Sending children to school when they're sick has consequences for everyone and keeping them home is the right thing to do, says Labour leader Chris Hipkins.
Part of the Government's plan to improve school attendance was announced yesterday and included new public health guidance about when a student is well enough to go to school.
Associate Education Minister David Seymour said "not every ailment means that you should not attend school".
But Hipkins, a former education minister, said as recently as last year principals were struggling to find enough well teachers after students went to school with Covid-19.
"Because of course what happens, the kid goes to school with Covid, they give it to other kids, they also give it to the teachers.
"The teachers then stay home, because they need to isolate and they need to get better, and the principal says 'hang on a minute I've got kids turning up to school and I haven't got enough teachers to teach them'."
Parents should send their children to school unless there was a good reason not to, Hipkins said. And that didn't include a holiday.
"But if you're keeping your kids home for the right reason, because they're sick, then we should actually be saying to those parents that is a good thing to do.

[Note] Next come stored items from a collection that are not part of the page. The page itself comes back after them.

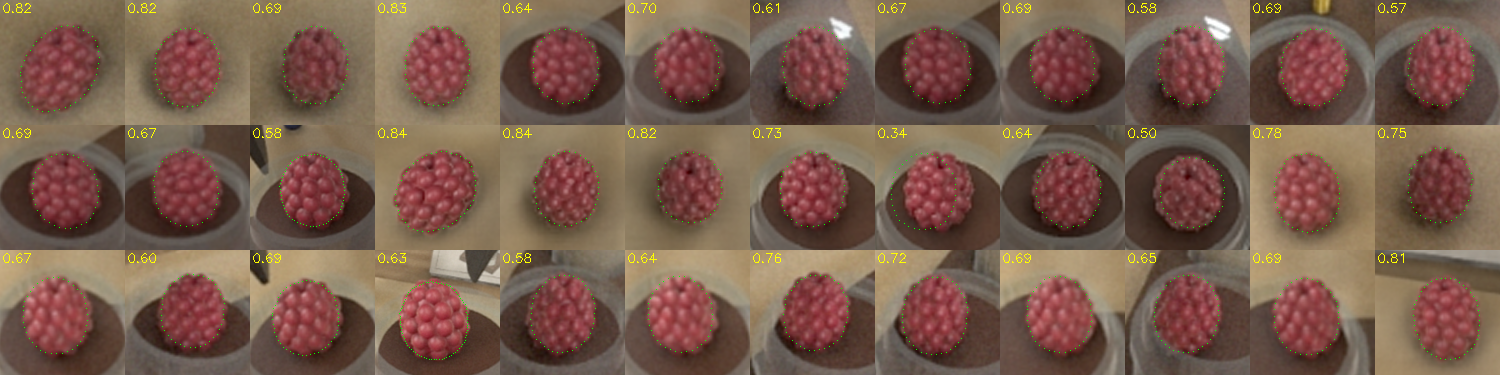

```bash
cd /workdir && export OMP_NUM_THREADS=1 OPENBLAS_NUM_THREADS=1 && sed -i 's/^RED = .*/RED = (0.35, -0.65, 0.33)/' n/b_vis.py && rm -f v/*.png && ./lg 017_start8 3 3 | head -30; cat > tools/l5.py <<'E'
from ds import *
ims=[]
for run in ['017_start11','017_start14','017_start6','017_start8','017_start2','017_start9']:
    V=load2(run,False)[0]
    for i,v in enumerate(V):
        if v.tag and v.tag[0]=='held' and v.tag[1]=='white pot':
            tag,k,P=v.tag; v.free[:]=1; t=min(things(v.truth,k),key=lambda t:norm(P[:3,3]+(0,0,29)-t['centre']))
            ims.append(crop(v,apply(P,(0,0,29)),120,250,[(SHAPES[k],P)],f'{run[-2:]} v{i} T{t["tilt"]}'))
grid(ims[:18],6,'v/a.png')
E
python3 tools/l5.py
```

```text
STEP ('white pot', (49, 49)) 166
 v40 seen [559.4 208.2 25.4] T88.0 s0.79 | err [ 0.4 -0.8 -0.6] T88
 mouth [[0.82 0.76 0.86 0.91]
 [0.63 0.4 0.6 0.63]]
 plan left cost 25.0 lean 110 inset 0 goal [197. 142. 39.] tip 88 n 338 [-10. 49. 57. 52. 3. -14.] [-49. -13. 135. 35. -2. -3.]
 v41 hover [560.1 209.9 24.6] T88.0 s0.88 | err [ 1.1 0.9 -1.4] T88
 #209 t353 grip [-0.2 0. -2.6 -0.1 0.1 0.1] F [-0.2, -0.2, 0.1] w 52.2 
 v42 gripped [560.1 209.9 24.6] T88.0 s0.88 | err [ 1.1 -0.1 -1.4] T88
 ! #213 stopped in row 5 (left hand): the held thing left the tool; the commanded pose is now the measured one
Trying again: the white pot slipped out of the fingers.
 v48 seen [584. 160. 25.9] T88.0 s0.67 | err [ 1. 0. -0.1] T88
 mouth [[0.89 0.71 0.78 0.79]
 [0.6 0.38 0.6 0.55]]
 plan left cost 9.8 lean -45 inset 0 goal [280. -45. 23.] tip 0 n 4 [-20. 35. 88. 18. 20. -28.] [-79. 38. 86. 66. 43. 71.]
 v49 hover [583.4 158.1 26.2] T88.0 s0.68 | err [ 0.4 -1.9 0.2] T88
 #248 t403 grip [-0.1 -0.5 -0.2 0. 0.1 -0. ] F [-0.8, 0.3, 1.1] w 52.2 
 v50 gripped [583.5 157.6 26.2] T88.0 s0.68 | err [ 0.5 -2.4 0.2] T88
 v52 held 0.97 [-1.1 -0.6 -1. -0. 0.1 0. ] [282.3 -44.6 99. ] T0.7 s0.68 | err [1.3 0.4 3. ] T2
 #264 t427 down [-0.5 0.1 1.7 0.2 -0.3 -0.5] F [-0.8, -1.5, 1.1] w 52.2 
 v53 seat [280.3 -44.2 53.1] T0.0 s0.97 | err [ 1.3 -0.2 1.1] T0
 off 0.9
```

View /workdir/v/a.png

"There's very good reasons why we still want parents to keep their kids home if their kids have got the flu, or a cold, or Covid... other kids get sick, teachers get sick, then other parents get sick and it has a flow on consequence for everybody," he said.
"I don't want to be saying to parents that you should send kids to school even when they're sick because they've already missed five days you're somehow going to become a bad parent because they get sick a second time in a school term."
Hipkins acknowledged there was a problem with school attendance, but said the Government targets wouldn't help address it.